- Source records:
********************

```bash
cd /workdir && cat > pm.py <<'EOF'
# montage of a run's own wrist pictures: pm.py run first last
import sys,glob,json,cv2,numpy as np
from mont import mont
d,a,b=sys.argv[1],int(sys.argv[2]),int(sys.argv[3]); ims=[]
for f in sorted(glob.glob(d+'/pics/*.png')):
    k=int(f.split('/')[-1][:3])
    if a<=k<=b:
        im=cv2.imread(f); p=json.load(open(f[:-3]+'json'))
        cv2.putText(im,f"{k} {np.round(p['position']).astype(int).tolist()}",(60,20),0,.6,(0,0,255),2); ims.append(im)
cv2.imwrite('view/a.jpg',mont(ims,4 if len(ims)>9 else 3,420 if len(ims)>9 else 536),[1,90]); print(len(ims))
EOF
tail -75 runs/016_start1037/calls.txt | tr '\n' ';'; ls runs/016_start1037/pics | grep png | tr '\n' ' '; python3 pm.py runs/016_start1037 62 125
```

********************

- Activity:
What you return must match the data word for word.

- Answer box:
```bash
cd /workdir && cat > pm.py <<'EOF'
# montage of a run's own wrist pictures: pm.py run first last
import sys,glob,json,cv2,numpy as np
from mont import mont
d,a,b=sys.argv[1],int(sys.argv[2]),int(sys.argv[3]); ims=[]
for f in sorted(glob.glob(d+'/pics/*.png')):
    k=int(f.split('/')[-1][:3])
    if a<=k<=b:
        im=cv2.imread(f); p=json.load(open(f[:-3]+'json'))
        cv2.putText(im,f"{k} {np.round(p['position']).astype(int).tolist()}",(60,20),0,.6,(0,0,255),2); ims.append(im)
cv2.imwrite('view/a.jpg',mont(ims,4 if len(ims)>9 else 3,420 if len(ims)>9 else 536),[1,90]); print(len(ims))
EOF
tail -75 runs/016_start1037/calls.txt | tr '\n' ';'; ls runs/016_start1037/pics | grep png | tr '\n' ' '; python3 pm.py runs/016_start1037 62 125
```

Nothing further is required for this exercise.